The broader narrative reflects how trade tensions between the United States, the European Union, and China are fragmenting automotive supply chains into regional blocs with distinct tariff and regulatory regimes. The EU's tariff approach, while framed as protection against unfair subsidization, functions simultaneously as industrial policy—deliberately making local production more economically attractive relative to imports. This logic extends beyond automobiles: as other sectors face similar tariff regimes, the incentive structure shifts manufacturing decisions away from global optimization toward regional self-sufficiency.
For Malaysia specifically, which maintains trade relationships across the tariff-divided landscape, the EV sector reconfiguration presents a moment for strategic positioning. The nation's automotive ambitions, historically focused on internal combustion engines, increasingly must account for how EV supply chains are reorganizing around protected markets. Whether Malaysia can attract investment in EV component manufacturing, battery assembly, or related functions depends partly on competitive positioning relative to other Southeast Asian nations and partly on whether the nation develops tariff-adjacent manufacturing advantages for serving regional demand.

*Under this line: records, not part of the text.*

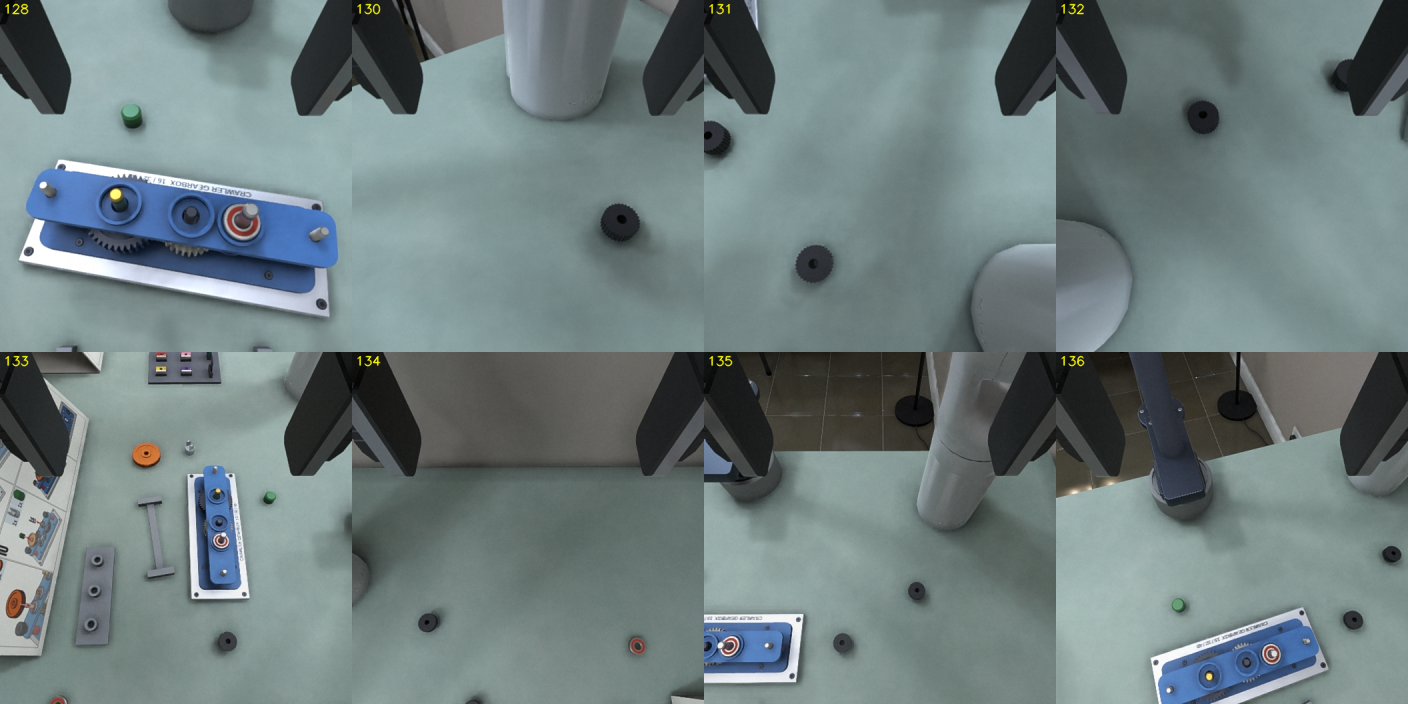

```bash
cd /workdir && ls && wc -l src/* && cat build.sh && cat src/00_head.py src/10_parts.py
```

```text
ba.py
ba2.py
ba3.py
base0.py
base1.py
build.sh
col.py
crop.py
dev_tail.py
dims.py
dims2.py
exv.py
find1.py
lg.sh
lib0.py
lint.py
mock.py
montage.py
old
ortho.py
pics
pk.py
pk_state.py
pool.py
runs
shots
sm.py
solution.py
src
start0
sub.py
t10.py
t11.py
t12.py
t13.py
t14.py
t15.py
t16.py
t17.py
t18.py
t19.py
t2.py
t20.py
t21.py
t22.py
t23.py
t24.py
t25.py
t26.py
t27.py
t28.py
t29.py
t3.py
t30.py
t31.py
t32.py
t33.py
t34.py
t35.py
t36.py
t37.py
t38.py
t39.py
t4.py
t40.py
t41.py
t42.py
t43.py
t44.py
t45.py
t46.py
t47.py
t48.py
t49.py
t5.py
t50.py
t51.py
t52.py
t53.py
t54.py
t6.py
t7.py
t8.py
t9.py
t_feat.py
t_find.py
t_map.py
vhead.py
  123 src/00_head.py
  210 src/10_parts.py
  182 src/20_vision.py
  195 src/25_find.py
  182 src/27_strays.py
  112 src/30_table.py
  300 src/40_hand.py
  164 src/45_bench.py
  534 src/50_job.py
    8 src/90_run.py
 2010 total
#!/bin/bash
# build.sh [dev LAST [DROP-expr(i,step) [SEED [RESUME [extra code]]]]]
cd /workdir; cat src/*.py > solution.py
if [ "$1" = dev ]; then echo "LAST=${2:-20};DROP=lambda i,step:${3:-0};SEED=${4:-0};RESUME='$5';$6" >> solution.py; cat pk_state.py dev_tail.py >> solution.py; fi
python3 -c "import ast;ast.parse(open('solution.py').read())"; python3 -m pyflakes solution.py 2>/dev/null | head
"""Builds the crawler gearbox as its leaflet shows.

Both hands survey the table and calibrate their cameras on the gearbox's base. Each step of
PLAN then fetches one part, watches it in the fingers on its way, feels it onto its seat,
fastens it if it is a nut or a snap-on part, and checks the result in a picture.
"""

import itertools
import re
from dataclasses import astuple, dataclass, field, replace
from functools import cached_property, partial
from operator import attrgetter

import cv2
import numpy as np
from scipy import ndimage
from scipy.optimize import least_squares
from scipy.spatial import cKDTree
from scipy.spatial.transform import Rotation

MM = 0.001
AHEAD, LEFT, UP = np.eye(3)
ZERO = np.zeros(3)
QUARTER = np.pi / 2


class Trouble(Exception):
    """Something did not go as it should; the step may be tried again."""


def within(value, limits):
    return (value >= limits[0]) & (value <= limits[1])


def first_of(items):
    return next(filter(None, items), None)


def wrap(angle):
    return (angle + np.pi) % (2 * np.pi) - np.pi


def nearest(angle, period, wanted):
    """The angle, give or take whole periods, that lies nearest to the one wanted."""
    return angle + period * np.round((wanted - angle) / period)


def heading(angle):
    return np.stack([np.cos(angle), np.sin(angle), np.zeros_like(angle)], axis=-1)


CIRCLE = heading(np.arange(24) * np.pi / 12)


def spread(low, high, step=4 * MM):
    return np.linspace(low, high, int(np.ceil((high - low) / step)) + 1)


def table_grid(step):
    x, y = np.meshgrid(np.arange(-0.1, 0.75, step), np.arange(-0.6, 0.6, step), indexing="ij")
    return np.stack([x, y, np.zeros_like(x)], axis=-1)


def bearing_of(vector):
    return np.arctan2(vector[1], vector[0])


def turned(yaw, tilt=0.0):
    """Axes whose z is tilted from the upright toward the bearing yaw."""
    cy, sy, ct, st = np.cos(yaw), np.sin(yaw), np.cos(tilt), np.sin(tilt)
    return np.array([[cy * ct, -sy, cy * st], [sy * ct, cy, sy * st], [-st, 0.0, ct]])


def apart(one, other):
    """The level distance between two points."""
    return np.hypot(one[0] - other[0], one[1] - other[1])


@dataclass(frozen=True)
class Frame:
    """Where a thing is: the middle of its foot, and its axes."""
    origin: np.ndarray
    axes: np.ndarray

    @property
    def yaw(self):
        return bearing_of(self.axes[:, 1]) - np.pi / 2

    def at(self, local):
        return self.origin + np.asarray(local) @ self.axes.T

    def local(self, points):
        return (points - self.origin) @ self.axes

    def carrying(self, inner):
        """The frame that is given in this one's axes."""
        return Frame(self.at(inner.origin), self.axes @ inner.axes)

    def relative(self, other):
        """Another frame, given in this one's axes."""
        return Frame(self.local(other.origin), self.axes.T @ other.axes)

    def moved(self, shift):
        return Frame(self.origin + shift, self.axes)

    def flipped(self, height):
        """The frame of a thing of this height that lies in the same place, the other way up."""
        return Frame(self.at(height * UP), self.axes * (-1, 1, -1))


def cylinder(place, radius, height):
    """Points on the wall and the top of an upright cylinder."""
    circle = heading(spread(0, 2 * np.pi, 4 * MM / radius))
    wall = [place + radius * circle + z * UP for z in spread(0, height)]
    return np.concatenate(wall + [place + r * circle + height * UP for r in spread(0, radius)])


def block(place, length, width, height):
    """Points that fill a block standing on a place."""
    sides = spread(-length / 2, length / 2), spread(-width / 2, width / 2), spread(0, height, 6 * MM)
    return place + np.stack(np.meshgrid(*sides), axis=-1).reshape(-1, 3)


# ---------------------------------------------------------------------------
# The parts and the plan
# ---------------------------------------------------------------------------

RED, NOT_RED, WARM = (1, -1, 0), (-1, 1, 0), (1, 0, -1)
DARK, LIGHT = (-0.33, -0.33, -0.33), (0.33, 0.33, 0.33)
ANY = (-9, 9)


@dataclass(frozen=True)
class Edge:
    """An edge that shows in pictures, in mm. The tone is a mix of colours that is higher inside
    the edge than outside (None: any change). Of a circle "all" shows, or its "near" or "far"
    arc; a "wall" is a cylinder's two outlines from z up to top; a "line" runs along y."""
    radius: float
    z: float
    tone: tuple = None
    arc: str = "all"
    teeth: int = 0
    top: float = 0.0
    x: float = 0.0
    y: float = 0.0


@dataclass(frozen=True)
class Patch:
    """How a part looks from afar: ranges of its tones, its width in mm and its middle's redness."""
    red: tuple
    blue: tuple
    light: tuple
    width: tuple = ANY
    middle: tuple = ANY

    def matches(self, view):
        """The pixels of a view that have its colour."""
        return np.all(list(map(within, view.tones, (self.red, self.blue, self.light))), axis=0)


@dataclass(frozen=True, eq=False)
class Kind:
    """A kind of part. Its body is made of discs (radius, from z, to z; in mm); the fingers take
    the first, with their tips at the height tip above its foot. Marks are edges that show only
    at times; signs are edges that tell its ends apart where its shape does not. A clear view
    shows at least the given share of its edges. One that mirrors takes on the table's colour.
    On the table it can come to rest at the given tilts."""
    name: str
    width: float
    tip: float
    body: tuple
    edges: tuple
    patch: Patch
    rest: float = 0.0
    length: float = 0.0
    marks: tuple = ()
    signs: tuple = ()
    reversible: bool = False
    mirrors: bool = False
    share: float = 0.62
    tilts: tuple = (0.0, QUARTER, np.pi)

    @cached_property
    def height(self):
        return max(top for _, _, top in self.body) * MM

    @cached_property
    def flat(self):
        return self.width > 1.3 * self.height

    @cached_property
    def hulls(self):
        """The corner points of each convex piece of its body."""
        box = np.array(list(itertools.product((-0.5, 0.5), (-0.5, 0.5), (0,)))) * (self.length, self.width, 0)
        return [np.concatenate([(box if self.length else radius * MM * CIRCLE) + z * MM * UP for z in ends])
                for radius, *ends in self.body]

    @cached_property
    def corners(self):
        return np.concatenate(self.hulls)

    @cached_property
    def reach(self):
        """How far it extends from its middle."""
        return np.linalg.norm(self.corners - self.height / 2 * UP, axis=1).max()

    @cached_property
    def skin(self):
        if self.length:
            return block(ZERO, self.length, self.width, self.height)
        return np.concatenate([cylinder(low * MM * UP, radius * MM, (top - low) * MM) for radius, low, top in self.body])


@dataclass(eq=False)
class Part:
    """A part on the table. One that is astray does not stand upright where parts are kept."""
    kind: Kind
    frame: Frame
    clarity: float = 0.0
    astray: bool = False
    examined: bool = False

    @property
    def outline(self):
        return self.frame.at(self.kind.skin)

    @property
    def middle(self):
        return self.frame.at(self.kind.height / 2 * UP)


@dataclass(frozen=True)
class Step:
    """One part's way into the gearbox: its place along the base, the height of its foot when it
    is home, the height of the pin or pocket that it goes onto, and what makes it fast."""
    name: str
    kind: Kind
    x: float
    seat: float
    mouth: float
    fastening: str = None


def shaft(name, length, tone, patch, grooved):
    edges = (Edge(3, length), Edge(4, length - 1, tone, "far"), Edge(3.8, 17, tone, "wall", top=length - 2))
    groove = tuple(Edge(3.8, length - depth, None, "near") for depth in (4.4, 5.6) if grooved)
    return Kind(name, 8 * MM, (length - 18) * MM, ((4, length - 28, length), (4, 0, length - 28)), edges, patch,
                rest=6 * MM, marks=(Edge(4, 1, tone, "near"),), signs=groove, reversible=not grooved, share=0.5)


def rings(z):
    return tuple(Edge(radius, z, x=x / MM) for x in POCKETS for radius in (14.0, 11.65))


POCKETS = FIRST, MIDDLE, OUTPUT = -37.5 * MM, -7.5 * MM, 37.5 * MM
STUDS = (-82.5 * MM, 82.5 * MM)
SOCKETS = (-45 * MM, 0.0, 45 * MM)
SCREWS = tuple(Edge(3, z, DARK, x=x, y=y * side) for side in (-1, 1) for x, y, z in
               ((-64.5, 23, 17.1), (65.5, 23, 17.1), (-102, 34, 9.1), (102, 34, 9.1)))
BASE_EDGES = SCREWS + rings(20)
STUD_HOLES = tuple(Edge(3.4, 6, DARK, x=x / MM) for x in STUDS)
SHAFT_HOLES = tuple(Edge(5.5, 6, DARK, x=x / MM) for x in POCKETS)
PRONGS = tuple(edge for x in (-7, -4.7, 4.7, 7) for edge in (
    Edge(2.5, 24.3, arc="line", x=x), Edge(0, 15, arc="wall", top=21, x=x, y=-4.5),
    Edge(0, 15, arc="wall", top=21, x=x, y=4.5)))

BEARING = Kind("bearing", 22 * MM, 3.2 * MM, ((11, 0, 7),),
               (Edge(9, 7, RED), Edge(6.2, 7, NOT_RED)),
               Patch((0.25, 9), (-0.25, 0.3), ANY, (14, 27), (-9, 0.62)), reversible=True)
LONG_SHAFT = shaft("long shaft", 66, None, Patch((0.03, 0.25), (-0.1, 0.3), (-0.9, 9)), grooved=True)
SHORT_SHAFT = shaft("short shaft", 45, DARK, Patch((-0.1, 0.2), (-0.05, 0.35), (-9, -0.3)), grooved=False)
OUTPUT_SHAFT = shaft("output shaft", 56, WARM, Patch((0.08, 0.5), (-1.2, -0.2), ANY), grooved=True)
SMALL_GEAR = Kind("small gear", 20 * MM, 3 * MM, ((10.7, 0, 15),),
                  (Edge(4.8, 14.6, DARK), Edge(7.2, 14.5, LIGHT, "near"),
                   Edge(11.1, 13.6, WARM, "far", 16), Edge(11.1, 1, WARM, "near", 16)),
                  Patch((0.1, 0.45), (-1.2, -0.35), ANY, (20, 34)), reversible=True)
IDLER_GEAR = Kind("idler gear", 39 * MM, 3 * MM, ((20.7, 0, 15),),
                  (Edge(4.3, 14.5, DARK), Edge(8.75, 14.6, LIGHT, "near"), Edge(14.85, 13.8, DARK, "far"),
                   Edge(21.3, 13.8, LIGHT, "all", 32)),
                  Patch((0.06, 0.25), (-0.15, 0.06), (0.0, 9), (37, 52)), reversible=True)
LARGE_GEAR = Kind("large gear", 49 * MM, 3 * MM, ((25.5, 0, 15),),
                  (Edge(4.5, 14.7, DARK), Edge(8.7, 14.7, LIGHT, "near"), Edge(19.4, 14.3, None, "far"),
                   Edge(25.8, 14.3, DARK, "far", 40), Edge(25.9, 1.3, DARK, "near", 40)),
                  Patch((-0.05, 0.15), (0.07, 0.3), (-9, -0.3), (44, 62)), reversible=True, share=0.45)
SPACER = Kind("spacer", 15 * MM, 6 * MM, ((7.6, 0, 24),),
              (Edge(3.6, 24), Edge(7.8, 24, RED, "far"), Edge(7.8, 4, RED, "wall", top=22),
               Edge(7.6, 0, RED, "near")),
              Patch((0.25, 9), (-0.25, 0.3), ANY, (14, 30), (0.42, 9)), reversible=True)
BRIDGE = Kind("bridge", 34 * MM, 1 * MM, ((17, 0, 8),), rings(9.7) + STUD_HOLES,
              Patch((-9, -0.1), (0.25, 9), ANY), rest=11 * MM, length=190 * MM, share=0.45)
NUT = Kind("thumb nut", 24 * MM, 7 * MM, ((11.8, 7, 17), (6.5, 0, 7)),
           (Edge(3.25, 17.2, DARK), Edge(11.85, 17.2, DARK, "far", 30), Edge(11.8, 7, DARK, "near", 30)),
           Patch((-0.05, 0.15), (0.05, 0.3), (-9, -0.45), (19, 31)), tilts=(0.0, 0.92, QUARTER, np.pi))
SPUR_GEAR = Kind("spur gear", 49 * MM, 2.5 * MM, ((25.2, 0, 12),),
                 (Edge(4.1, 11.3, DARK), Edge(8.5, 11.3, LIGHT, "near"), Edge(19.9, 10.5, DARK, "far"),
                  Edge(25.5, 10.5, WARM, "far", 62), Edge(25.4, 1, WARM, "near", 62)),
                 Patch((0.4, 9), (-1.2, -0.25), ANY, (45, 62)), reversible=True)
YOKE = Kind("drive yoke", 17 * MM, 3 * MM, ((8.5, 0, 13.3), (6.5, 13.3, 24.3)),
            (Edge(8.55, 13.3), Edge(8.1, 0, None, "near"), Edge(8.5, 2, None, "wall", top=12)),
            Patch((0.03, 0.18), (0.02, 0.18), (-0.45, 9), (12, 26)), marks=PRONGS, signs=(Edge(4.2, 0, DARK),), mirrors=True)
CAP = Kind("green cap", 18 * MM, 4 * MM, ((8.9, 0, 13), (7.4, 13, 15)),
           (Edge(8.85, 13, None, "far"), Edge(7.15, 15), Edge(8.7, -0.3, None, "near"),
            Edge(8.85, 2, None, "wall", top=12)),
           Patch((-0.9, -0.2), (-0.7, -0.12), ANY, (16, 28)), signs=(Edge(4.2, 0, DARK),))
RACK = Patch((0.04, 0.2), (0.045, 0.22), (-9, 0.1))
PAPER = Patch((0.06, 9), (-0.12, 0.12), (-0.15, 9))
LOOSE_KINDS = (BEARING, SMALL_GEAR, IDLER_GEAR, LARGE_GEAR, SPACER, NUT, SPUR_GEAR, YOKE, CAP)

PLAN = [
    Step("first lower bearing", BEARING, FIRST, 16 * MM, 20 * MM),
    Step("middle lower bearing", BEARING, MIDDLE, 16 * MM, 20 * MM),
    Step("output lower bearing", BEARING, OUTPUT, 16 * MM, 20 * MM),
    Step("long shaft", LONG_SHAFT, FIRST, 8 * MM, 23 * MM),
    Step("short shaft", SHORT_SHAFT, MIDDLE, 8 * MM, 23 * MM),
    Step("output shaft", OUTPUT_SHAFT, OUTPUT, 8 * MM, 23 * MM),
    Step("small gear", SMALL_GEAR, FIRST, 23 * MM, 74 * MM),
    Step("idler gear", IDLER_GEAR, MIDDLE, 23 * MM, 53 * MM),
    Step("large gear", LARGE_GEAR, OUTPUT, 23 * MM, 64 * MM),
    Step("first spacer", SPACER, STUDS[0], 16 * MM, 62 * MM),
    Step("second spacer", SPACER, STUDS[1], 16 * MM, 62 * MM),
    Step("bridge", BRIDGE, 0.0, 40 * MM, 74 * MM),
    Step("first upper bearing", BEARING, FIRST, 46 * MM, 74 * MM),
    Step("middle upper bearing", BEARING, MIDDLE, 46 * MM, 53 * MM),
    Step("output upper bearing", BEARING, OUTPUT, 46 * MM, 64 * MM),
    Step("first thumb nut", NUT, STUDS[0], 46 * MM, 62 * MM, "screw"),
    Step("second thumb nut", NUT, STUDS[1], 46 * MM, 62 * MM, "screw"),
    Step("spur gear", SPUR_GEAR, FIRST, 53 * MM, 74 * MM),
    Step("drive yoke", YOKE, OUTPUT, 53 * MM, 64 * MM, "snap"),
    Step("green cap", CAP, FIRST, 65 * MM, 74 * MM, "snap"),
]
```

The transformation underway is not merely a temporary market correction but reflects deeper structural changes in how multinational manufacturers approach global operations under intensifying protectionist pressure. Western automakers have learned that maintaining European market access requires European production; Chinese manufacturers are learning that European expansion requires European facilities. The era of manufacturing arbitrage across continents, where simple cost differentials drove location decisions, has yielded to an epoch where political risk and regulatory access shape capital allocation more powerfully than labor cost advantages alone.